How many essay types are in IELTS Writing Task 2?

There are five common types: opinion (agree or disagree), discussion (discuss both views and give your opinion), advantages and disadvantages, problem-cause and solution, and two-part or direct question. IELTS does not label them, but the questions reliably fall into these five patterns, so learning them lets you plan quickly under time pressure.

How do I know which Task 2 essay type I have?

Read the instruction words - the part that tells you what to do, not the topic. 'To what extent do you agree' signals an opinion essay; 'discuss both views and give your own opinion' signals a discussion; 'do the advantages outweigh the disadvantages' signals an advantages essay that needs a judgement; 'what problems and what solutions' signals problem-solution; and two separate questions signal a two-part essay.

Do all Task 2 essays need my opinion?

No.
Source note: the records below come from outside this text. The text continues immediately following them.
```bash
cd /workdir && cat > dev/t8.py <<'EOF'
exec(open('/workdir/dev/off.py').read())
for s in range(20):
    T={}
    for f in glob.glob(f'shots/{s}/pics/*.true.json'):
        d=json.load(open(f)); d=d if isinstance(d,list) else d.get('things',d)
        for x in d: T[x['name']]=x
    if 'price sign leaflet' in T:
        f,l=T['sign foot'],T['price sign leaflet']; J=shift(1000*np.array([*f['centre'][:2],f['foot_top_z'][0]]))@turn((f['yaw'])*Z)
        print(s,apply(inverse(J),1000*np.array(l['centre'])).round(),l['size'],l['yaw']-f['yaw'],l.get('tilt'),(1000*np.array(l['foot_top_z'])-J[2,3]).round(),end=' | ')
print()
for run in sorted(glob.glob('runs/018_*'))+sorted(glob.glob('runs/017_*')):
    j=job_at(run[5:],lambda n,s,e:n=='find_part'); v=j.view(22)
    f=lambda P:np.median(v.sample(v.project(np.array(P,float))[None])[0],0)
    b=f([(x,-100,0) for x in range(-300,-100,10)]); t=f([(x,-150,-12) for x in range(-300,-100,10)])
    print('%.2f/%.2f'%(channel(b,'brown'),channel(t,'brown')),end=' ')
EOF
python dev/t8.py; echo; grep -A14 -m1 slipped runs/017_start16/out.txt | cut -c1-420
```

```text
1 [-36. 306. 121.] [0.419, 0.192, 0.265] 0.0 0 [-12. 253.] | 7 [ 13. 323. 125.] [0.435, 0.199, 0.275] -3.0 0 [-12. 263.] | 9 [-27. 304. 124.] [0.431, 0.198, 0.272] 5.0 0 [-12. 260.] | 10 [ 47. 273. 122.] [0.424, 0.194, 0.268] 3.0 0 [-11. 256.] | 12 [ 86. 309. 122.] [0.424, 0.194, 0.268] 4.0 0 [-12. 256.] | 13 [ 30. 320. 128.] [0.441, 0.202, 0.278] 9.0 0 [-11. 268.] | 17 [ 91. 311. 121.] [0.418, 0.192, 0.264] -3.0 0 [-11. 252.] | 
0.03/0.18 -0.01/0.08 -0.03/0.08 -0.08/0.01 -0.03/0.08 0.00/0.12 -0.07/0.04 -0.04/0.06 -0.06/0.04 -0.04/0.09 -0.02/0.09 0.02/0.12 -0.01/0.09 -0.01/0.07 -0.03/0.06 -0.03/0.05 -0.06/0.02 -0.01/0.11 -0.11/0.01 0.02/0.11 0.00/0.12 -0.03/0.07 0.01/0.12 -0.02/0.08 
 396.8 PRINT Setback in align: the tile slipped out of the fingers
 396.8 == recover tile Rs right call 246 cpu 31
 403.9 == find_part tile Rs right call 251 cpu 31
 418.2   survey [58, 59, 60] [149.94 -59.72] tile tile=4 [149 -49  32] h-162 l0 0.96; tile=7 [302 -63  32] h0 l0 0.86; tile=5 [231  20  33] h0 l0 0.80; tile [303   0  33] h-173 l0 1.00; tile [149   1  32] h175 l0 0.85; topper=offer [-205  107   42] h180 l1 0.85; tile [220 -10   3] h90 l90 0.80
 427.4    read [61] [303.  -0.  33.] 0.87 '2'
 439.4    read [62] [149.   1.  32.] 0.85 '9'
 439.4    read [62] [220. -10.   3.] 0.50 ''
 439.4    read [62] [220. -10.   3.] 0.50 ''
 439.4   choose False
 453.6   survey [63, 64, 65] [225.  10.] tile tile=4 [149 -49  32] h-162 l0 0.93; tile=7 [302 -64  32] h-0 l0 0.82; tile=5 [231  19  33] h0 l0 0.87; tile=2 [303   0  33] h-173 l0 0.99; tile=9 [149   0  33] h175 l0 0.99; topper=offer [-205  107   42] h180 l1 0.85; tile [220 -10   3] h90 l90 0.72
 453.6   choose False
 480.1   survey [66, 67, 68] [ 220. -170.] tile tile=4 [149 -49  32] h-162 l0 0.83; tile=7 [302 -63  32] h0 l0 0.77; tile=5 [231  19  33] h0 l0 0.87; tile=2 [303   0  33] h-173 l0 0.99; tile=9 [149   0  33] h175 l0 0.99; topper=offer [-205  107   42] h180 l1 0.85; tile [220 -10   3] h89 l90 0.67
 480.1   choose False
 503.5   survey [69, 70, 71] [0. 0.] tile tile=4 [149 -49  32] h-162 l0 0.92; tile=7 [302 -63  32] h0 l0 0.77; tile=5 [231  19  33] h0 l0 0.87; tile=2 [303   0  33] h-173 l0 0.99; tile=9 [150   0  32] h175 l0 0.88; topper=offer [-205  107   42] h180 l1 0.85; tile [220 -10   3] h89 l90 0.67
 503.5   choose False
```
Opinion and discussion essays always need a clear personal opinion, and the 'do the advantages outweigh the disadvantages' version does too. But a plain 'what are the advantages and disadvantages' prompt only asks you to describe both sides, and problem-solution or two-part essays may not require a personal opinion unless the wording asks for one. Always match your response to the exact instruction.

What happens if I answer the wrong question?

Answering a different question than the one asked is the biggest Task Response error, and it caps that criterion - a full 25 percent of your Task 2 score - no matter how good your English is. Examples include giving advantages when asked whether they outweigh disadvantages, or forgetting to state an opinion when the prompt requires one. Diagnosing the type before you write is the best protection.